Consumidor brasileiro passa a frequentar mais shoppings, mas muda o perfil de consumo segundo pesquisa nacional. 25/09/2016 às 05:54
Show shopps
Segundo pesquisa nacional, os frequentadores estão comprando menos, mas usando os shoppings para encontrar com os amigos, comer ou ir ao cinema/ Evandro Seixas
Geizyara Brandão Manaus (AM)

Passear no shopping é uma das atividades preferidas dos manauaras! Mais do que um hábito local, isso tornou-se uma constatação. O perfil do consumidor que frequenta os shoppings centers mudou ao longo dos anos, deixando de ser considerado um centro de compras para um espaço de lazer social, de acordo com pesquisa pela Ibope Inteligência e pela GFK.

Segundo a Ibope Inteligência o número de pessoas que frequentam os shoppings aumentou 21% do fim da década de 90 para os dias atuais. Esses frequentadores estão comprando menos, mas usando o espaço para encontrar com os amigos, comer e ir ao cinema.

A coordenadora acadêmica da Academia de Varejo, Patricia Cotti, revela que a alteração da conduta dos centros de compras influenciou diretamente no perfil do consumidor.  “As pessoas tendem a usar muito o shopping como uma alternativa de passeio, de lazer e não, necessariamente, pensando no lado racional de fazer compras. A compra, portanto, deve ser uma decorrência”, disse.

O investimento no lado emocional dos consumidores se tornou prioridade dos shoppings e das lojas levando ao maior engajamento, de acordo com a coordenadora. “[eles] tem primado cada vez mais por aqueles momentos que a gente chama dos momentos de experiência de compra, de tornar a sua loja ou os shoppings em ambientes de convivência e que reflitam o lado emocional. Isso necessariamente não reflete em uma venda imediata, mas reflete em uma venda futura e em um maior engajamento de marca”, explica Cotti.

A  gerente de marketing do Millennium Shopping,  Karla Henderson, assegura que a mudança no perfil do consumidor é sentida nos últimos dez anos.  A mídia social deixou o consumidor mais crítico na hora de tomar as decisões na hora de efetuar a compra e cabe aos malls atentarem para a satisfação do consumidor. “O desafio dos shoppings é entender os desejos e a necessidade dos clientes. Vender é o menor dos processos, temos que fidelizar o consumidor. O shopping prioriza a relação com o cliente do que o ato de comprar”, esclarece.

O estudo realizado pela Gfk, a pedido da Associação Brasileira de Shoppings Centers (ABRASCE), reitera que o lazer é um segmento que continua crescendo no setor. Como, por exemplo, a frequência do consumidor no cinema obteve um salto de 79%, em 2012, para 88% no ano de 2016. Esse costume continua atrelado à alimentação: o percentual de pessoas que foi ao cinema e também consumiu alimentos no mall apresentou alta de 12%  em relação ao período de 2012.

Para Cotti, a tendência é que o número de shoppings centers aumente exponencialmente no país como pode ser observado pelas projeções de entidades ligadas ao setor.]

Crise retrai consumidor e muda hábitos

A crise econômica pela qual o país atravessa também afetou o consumidor diretamente modificando, assim, o perfil dos clientes. “Uma crise atrelada às questões de confiança e às questões políticas.
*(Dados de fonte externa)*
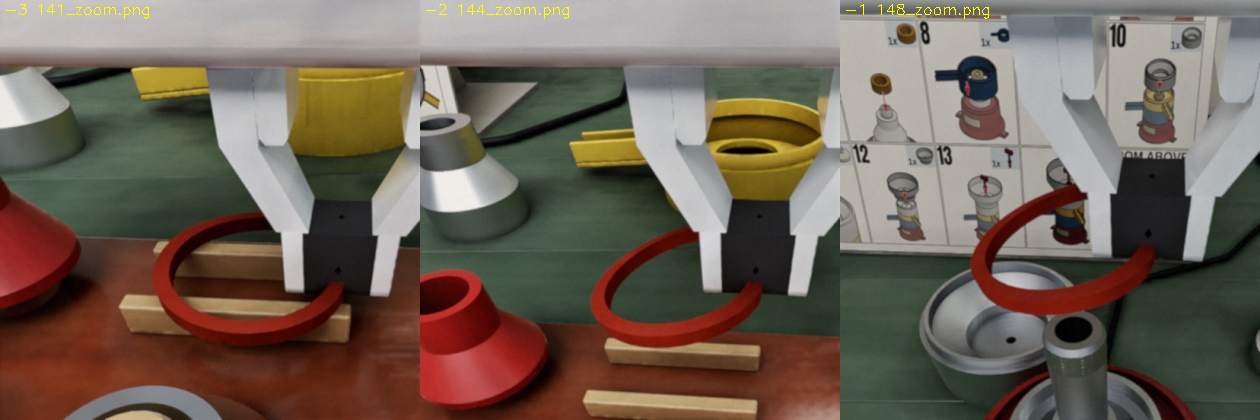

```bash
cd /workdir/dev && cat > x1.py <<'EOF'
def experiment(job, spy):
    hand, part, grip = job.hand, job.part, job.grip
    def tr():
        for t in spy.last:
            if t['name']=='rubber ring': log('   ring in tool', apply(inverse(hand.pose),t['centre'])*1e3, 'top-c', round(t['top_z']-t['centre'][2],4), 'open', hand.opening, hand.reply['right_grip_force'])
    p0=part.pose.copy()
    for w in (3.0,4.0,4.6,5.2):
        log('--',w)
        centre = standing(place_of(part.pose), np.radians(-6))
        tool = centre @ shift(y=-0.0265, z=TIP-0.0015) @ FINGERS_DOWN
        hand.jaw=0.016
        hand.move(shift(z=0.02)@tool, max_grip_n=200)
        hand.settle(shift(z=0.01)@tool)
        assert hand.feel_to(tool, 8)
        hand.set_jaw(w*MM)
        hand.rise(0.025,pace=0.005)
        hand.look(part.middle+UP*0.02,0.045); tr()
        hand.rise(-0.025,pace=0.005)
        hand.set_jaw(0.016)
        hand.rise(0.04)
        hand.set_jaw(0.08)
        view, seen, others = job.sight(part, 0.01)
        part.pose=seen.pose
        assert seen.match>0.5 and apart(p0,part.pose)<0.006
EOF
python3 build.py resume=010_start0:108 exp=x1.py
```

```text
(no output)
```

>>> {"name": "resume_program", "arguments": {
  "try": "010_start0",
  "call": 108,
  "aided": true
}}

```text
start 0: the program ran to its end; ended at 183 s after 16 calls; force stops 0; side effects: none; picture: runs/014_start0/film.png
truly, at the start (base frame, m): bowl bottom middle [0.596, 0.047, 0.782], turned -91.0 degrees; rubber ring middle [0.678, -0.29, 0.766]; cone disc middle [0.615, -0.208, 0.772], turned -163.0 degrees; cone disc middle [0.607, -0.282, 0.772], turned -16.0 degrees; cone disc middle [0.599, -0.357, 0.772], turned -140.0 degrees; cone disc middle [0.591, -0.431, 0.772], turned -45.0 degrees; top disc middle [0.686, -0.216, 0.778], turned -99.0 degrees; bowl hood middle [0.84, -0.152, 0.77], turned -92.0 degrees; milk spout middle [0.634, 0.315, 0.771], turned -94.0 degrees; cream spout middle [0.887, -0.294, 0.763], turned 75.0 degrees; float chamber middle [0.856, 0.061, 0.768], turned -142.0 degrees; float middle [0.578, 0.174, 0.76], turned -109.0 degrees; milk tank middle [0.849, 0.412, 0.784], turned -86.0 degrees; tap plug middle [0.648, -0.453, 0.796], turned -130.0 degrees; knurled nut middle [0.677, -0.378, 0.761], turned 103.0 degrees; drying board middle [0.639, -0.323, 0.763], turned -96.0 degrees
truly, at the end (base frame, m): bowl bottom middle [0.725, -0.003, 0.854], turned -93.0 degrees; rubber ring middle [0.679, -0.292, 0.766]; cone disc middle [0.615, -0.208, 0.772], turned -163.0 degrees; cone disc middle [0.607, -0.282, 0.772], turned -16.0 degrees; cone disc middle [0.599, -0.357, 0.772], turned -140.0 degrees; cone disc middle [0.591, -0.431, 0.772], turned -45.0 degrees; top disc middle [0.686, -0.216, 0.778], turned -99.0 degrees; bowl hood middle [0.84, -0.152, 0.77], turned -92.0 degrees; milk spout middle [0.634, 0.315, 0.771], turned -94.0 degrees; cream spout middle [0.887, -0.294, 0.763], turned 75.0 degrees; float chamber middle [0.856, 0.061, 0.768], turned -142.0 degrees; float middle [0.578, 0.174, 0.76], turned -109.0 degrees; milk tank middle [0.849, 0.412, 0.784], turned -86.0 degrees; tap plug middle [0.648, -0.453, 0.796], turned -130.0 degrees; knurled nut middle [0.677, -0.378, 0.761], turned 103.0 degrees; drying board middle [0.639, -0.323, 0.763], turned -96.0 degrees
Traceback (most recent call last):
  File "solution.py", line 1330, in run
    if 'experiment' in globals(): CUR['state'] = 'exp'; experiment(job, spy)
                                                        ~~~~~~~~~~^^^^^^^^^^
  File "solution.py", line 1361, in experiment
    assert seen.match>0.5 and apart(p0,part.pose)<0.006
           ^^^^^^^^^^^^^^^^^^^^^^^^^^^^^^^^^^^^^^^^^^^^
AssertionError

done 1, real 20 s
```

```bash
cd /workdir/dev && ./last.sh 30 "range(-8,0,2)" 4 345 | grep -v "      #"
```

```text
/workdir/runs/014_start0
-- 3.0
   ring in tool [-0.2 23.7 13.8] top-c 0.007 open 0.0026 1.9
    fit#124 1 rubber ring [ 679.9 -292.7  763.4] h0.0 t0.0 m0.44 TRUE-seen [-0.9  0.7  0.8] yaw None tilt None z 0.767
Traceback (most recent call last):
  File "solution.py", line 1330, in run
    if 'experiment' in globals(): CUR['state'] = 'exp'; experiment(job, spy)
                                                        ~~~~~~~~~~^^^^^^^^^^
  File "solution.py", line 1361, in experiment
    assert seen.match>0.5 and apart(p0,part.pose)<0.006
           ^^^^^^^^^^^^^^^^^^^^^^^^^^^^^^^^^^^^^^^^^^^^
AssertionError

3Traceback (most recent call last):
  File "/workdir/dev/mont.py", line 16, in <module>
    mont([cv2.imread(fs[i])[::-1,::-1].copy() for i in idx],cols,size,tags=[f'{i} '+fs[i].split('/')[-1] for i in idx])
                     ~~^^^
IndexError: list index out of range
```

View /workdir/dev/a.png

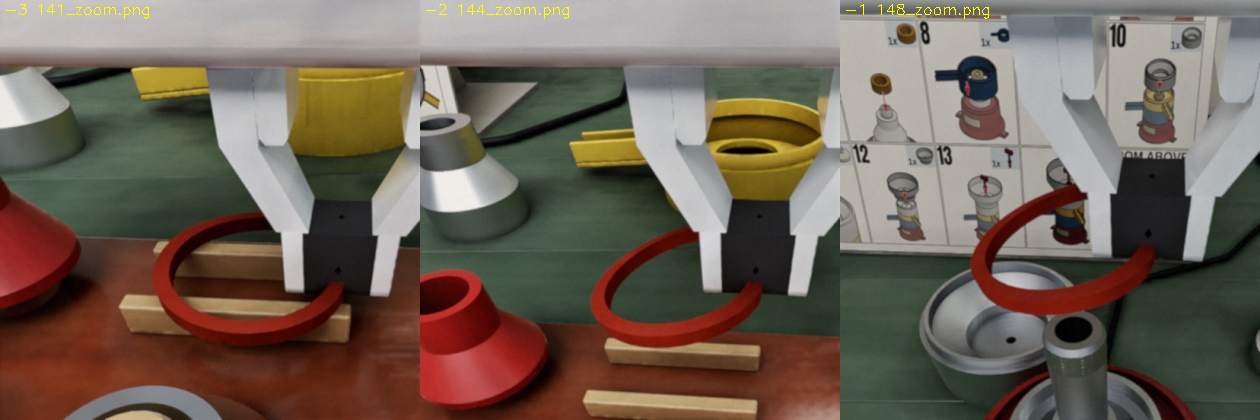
Como o consumidor sente insegurança em relação ao futuro, isso é apartidário, independente de partido. O país breca para que uma solução seja tomada. E isso faz com que os consumidores refreiem economicamente e pensem duas vezes antes de comprar”. 

De acordo com o presidente da Câmara de Dirigentes de Lojistas (CDL) de Manaus, Ralph Assayag, com a crise é natural que as pessoas comprem menos, não apenas nos shoppings centers, mas em lojas do centro de Manaus. Assayag afirma, ainda, que durante os feriados e finais de semana é comum que a população tenha o shopping como opção de lazer pelo fato de disponibilizar serviços como cinema, restaurantes e praça de alimentação, bem como, segurança aos clientes.